Clams, salmon, lobster, haddock, mussels, and shrimp are just a few of the seafood products the world consumes. There is an equally extensive variety of packaging materials available to package your delicious sea fruits. If you are a company that processes and manufactures seafood, then you are looking for the right type of packaging materials to fit your products.

Companies don’t want old packaging materials for their products, they are looking for the most up-to-date ones on the market. If you don’t know yet which packaging materials are right for your seafood products, we have made some research and gathered 5 typed of chilled packaging options.

What Are the Top 5 Types of Chilled Packaging for Seafood Products?

  1. Skin Packs

Skin packs (also known as skin packaging) are carded packaging materials that are often used to package seafood such as fish fillets. With skin packs, a thin film of translucent plastic is put on the seafood product, followed by a paperboard backer.

A heat-sealable coating may also be present on the backer. Heat is used to soften the plastic formulation. It is placed on the back of the product. Vacuum sealing is frequently used in association with skin packaging to provide a tight fit, with the film attaching to the heat-seal coating on the paperboard.

Skin packets resemble blister packs in appearance and texture. The plastic covering the product in skin packs takes the shape of the product rather than being pre-formed before application, which is a major distinction between these types of packaging (as is the case with blister packs). Fish fillets, pork chops, chicken breast, beef fillets, tools, hardware, and several other sorts of food and consumer goods are the most typical things supplied in skin packs.

  1. Stand-up Pouches

Flexible pouches (aka stand-up pouches) are resealable or single-use bags. Flexible pouches are typically composed of foils, various plastic formulas, and, on occasion, paper. Stand-up pouches are frequently used in the wrapping of frozen seafood, snack food, coffee, cereals, industrial liquids and powders, and other consumer items.

Flexible pouches are popular right now. This is primarily because many of them are resealable, eco-friendly, and less expensive than many of the other most common packaging materials. The fact that flexible pouches have a substantially smaller carbon footprint than rigid packaging alternatives contributes to their mass acceptance. Furthermore, they take up far less space in landfills than many other traditional packing materials.
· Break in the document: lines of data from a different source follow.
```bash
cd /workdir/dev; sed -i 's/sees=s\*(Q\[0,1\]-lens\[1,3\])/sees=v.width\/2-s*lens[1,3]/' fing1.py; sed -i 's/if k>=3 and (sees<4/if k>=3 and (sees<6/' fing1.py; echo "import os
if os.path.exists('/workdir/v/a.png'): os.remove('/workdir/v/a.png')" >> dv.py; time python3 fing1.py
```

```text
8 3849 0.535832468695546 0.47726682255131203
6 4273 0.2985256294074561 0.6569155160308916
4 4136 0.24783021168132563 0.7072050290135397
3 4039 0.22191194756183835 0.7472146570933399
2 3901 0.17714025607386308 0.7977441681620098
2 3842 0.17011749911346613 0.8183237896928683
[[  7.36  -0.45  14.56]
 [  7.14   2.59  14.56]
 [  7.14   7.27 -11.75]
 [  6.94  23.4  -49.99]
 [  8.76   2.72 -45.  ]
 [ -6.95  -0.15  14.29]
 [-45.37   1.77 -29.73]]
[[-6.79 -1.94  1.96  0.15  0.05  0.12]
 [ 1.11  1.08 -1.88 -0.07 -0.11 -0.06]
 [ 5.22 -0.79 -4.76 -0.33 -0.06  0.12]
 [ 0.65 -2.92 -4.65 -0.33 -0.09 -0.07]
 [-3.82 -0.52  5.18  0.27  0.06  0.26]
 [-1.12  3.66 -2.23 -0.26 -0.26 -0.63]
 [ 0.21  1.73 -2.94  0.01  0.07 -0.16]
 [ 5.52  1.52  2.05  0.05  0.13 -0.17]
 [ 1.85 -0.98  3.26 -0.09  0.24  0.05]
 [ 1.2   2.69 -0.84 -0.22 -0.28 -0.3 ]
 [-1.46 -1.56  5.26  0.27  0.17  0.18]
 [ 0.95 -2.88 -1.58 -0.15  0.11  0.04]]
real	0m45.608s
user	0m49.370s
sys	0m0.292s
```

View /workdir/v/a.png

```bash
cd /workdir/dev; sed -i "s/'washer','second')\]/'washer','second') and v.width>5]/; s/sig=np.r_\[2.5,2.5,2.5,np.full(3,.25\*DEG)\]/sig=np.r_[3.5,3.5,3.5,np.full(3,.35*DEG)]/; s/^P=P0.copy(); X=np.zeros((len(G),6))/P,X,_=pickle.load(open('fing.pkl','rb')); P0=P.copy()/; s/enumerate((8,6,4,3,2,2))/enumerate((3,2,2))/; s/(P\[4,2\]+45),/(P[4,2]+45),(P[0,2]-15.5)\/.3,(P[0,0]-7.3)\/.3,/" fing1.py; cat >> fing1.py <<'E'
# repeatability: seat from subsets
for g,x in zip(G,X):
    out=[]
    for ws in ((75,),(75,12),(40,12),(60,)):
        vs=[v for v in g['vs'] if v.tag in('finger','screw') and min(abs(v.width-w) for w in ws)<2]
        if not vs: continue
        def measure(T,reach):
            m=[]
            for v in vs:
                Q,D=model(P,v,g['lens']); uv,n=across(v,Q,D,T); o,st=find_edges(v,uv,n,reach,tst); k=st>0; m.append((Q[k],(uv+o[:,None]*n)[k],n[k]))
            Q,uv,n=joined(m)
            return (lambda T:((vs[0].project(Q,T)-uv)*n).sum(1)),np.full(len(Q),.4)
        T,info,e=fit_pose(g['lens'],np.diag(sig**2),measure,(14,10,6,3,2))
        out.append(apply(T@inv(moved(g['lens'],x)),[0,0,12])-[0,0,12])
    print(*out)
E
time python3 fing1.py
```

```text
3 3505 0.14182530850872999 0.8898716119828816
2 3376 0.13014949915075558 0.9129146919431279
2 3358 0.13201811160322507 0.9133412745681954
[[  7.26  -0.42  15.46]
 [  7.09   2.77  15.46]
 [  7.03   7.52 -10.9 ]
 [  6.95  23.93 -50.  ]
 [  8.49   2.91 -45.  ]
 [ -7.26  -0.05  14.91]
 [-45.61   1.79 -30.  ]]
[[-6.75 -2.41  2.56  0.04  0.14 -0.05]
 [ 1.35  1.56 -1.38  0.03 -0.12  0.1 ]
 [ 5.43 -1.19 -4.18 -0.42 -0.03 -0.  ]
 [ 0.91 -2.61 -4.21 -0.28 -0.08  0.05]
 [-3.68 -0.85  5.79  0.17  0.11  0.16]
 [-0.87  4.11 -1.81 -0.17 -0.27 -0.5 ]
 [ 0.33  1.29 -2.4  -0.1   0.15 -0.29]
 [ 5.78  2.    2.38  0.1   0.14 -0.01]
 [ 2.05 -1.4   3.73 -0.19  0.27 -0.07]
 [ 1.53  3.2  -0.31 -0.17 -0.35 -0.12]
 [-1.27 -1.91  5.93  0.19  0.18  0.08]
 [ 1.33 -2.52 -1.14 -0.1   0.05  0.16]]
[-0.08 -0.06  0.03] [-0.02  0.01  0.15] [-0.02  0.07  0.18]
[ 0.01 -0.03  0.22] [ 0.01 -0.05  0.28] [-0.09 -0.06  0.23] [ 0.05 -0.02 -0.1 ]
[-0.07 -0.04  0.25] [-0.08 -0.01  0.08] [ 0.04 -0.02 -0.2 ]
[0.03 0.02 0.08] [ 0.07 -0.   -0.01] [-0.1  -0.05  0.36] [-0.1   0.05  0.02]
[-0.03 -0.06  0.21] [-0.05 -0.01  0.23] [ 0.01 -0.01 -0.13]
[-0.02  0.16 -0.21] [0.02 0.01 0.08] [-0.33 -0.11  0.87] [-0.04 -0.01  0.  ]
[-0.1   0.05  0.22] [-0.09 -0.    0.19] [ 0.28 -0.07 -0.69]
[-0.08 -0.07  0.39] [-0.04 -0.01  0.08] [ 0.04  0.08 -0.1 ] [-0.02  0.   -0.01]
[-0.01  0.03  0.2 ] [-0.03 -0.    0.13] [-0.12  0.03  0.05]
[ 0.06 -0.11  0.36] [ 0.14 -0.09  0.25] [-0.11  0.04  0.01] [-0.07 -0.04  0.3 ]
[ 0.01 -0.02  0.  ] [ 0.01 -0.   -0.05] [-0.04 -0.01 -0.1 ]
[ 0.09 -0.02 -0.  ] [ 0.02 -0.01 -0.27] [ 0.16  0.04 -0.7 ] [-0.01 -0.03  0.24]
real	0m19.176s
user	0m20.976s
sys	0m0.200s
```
  1. PP Strapping Material

Polypropylene (abbreviated “PP”) strapping material is one of the most common types of strapping on the market today. PP comes in a variety of widths, tensile strengths, and core diameters. The width, strength, and core size that is optimal for your packing requirements will be determined by your application. This strapping material can be applied manually with a hand strapper or semi-automatically or fully automatically.

Polypropylene strapping is most used for bundling products and securing pallets of food containers, including various varieties of frozen seafood. Newspapers, mailers, textiles, hay bails, and appliances are also regularly packaged using strapping.

  1. IQF

IQF or individually quick frozen is a packing method that freezes tiny bits of food individually before packaging. The key advantage of adopting using IQF to manufacture frozen food is that it takes substantially less time to freeze the product than other freezing procedures.

As with everything, your results may vary. Your freezing time will be determined by the IQF machinery you use and the product you are packaging. The high-speed freezing capabilities of IQF will prevent larger ice crystals from forming in the packaged product’s cells. When compared to other forms of freezing techniques, IQF allows the food to retain a greater shape, colour, fragrance, and flavour profile after defrosting.

  1. Canning

Canning has long been a trusted process and tradition in the seafood sector. After being prepared, seafood products are then canned. A metal can is sealed with a metal lid and then heated to prevent air from entering the can. The food within the can is preserved because of this process. Commercially canned seafood, such as tuna, can be stored for up to five years after it has been canned and distributed.

While canning has been around for a long time, it is more expensive than flexible packaging alternatives like flexible pouches. Furthermore, because metal is one of the heaviest packing materials available today, it has one of the biggest carbon footprints among the top seafood packaging materials discussed in this list. We hope that this list has helped you decide on the right type of chilled packaging.